こっちからも、1時間おきにアシダダムと周囲の様子を訊ねたけど、
『ご主人様、異常ないよー。アシダダムは死んだような眼でふすまパンをかじってまーす』
まだまだ安心はできないな。
『そうか、ありがとう。引き続き見張っててくれ』
『はーい♪』
~~商人ギルド長のアシダダムが逮捕~~
人口20万人のキキン国。
その約1%が、王族、貴族、大地主、商人主、職人長、大農場主、ギルド長らの富裕階級者だよ。
富裕階級者が捕まるなんて前例が無く、――富裕だから罪を犯すこともないと言うより、罪がもみ消されてしまう――。
だからアシダダムの逮捕容疑について、巷ではさまざまな噂が飛び交っていたよ。
ギルド長は偉い人だから、容疑も秘匿にされるんだね。
一方。
依然としてビンソンの動きはないね。
キキン城にも体調不良を理由に姿を見せない。
一週間後、アハートさんがビンソンの職務につくわけだけど、その大事な引き継ぎ業務は部下3名に任せちゃってる始末。
いい加減だなあ。
それに、新しいビンソンの職務は、酪農水産の改良と発展、キキン国の食糧の安定的供給が主な行政のトップ、日本でいうと農林水産大臣みたいだね。
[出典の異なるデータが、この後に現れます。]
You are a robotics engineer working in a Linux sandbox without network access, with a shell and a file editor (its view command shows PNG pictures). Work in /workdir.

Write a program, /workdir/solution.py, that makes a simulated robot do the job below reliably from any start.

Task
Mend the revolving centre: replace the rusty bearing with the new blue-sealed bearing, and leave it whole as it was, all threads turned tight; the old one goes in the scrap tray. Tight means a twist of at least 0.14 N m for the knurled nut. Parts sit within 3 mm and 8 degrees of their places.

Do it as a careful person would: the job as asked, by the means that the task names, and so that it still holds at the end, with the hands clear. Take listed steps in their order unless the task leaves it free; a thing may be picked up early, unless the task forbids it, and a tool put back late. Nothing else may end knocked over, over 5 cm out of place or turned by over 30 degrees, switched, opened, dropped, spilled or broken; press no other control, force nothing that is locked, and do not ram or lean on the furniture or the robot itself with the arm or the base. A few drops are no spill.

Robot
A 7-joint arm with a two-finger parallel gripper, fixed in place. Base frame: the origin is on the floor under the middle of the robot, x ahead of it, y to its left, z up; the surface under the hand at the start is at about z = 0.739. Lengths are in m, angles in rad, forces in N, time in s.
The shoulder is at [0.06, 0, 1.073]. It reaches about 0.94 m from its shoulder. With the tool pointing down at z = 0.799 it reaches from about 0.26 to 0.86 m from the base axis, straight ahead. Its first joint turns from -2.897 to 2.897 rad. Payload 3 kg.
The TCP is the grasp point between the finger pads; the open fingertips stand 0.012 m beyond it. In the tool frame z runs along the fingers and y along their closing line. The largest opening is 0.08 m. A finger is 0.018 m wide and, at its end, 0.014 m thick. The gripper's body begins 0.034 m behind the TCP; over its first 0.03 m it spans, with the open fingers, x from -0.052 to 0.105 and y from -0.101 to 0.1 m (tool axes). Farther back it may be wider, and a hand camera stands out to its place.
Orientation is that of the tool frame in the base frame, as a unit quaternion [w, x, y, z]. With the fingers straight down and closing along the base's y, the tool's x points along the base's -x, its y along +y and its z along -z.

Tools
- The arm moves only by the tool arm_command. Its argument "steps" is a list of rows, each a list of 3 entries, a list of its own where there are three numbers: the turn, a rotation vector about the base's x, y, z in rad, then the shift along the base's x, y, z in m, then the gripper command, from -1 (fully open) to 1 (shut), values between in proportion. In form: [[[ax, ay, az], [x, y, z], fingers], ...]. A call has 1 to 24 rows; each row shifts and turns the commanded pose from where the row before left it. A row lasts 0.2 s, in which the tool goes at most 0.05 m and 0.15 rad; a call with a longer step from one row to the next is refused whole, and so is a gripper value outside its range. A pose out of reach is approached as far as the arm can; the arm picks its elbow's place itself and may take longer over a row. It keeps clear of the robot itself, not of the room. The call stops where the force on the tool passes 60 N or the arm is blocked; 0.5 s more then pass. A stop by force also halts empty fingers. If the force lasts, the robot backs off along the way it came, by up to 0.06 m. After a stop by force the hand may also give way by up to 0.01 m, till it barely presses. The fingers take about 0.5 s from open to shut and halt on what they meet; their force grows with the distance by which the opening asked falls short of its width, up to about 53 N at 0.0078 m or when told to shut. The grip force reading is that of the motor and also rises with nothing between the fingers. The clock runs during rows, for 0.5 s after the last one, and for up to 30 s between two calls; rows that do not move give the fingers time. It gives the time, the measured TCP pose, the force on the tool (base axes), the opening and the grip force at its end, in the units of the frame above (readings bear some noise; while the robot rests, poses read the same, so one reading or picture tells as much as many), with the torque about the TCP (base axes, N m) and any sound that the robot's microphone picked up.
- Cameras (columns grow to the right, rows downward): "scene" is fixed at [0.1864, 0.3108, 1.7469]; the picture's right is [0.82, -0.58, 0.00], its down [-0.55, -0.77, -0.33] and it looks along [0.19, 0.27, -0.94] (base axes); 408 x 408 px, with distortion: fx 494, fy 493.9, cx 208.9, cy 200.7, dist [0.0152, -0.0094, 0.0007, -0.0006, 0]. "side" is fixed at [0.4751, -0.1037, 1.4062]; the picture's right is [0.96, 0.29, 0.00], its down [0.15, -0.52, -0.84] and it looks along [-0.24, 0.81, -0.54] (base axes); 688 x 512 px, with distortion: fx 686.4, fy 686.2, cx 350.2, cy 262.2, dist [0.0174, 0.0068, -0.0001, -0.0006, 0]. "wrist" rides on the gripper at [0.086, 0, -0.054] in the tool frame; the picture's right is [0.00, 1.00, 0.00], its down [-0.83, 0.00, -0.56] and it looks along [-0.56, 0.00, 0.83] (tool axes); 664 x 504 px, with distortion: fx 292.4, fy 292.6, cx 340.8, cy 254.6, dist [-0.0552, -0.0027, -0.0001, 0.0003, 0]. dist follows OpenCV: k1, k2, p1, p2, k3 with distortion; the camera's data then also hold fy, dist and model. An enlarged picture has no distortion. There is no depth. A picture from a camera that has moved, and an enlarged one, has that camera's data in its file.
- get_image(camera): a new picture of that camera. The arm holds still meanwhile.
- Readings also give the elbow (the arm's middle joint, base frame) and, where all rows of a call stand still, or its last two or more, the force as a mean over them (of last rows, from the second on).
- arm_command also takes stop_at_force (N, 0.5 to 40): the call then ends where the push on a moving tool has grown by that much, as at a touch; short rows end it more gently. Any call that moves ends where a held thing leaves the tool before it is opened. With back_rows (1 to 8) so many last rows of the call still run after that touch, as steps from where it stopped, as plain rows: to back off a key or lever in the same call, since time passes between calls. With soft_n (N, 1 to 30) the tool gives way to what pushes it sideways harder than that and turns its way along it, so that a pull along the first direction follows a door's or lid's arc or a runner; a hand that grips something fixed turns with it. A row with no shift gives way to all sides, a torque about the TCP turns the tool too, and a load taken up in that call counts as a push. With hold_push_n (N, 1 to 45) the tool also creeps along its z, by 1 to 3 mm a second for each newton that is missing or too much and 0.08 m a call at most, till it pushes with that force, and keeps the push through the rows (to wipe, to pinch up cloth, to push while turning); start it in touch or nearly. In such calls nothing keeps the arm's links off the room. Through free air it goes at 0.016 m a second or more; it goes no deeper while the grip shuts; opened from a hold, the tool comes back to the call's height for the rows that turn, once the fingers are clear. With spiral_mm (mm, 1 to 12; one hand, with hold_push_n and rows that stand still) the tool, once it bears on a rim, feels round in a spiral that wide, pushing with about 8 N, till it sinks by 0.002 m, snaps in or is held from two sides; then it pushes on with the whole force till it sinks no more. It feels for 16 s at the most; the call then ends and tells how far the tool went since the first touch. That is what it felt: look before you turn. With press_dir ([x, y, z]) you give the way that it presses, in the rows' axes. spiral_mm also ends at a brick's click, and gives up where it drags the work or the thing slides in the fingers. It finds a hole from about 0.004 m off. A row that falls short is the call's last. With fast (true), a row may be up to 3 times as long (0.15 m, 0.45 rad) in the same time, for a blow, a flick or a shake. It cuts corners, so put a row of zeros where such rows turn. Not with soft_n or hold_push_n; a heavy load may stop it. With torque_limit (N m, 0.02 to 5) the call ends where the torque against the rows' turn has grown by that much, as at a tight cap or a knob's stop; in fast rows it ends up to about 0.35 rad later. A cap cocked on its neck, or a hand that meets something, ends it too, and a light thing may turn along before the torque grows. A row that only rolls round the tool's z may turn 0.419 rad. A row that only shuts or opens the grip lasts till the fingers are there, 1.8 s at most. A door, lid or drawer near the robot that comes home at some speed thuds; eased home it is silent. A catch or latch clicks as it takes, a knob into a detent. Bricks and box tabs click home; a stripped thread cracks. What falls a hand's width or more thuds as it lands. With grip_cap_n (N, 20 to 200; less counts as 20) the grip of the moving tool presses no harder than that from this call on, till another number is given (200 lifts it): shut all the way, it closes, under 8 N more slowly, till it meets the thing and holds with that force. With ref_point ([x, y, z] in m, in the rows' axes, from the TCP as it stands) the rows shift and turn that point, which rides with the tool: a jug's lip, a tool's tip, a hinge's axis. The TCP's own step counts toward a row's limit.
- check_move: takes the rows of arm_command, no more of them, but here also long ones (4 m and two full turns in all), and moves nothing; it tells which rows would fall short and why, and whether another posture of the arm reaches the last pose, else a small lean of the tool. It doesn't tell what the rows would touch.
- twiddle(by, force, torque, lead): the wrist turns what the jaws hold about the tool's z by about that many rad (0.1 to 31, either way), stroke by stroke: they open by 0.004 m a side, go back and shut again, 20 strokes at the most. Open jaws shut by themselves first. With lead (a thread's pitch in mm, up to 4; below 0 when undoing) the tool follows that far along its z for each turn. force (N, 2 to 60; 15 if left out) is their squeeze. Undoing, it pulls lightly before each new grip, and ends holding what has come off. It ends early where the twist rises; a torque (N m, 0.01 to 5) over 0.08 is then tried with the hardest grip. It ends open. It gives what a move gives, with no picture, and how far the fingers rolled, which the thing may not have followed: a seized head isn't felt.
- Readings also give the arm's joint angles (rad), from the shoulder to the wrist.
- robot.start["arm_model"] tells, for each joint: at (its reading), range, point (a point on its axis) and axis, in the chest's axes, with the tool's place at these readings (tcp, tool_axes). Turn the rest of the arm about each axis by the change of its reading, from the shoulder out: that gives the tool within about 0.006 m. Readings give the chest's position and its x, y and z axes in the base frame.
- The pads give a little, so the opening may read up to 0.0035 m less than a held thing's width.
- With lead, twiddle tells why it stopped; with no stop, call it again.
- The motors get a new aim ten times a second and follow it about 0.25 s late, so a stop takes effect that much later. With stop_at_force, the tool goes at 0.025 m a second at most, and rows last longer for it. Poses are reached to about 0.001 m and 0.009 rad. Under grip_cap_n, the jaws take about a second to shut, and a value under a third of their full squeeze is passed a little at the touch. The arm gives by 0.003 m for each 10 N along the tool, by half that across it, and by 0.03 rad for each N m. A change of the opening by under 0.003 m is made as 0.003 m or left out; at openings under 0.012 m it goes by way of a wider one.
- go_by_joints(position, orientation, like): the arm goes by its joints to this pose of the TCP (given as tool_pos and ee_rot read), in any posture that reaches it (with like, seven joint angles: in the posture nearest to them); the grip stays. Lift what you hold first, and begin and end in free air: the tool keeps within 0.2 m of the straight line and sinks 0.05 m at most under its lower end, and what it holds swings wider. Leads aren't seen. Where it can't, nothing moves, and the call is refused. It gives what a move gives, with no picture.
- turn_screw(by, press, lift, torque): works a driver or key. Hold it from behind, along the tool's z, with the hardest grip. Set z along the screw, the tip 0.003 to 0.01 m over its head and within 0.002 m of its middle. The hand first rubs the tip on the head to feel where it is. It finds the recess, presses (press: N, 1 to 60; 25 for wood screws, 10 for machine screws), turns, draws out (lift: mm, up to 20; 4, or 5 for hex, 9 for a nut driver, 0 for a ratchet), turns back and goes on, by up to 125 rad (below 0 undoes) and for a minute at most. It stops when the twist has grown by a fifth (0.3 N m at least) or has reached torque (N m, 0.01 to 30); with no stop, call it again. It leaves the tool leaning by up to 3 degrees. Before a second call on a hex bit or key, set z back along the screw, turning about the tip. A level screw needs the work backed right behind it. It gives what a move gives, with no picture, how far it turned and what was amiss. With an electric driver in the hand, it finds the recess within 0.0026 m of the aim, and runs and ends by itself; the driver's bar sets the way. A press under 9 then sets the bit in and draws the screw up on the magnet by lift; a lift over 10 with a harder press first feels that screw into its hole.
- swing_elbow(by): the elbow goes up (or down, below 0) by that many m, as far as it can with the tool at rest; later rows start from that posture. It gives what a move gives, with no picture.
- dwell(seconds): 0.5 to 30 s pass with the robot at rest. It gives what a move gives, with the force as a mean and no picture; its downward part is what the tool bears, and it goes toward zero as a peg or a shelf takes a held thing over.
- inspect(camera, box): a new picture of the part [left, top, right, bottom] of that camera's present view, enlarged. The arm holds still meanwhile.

以前同様重要ポストだよ。
こっちの引き継ぎもしなきゃいけないだろうに、どうした?
やる気ゼロが国王に知れたらマズイと思わないのかな。
この国はキキン王が統治支配しており、王の気分を損なうと、王の一存で職務を解雇されるかも。
(まあ、キキン国王の適当な性格からして、一発解雇はないだろうけど)
逆を言えば、それだけキキン国王が、ビンソンを含めたギイン家に大きな貸しか、後ろめたい事、ビンソンを切れない事情(たぶん初代から続く裏工作だろうね)があるんだろう。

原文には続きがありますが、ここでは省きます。